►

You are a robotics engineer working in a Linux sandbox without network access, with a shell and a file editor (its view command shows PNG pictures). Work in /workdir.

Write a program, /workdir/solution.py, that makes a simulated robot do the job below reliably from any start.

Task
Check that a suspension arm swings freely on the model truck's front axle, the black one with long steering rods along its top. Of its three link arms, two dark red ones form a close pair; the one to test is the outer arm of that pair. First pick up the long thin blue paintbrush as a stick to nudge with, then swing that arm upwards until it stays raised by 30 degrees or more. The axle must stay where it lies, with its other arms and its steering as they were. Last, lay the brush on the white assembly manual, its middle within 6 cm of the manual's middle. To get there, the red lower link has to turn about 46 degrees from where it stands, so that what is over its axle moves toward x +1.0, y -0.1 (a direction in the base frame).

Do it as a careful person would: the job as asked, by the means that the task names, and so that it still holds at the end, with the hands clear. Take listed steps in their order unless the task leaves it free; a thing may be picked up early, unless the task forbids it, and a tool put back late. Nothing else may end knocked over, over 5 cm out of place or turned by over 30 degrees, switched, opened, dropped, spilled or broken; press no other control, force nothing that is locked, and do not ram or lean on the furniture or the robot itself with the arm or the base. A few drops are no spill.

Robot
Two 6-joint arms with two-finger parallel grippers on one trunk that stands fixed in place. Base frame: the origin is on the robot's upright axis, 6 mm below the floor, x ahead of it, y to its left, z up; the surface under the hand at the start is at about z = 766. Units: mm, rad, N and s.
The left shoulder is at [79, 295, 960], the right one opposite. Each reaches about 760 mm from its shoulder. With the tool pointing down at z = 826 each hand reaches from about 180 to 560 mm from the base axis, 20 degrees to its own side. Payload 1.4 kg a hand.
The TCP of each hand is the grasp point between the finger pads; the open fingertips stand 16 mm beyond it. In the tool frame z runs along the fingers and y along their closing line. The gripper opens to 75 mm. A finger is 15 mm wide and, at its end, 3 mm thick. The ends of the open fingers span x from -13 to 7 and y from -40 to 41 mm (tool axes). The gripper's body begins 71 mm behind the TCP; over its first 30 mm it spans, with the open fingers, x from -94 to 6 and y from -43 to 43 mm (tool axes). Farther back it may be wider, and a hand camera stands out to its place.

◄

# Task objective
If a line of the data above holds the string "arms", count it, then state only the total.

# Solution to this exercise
2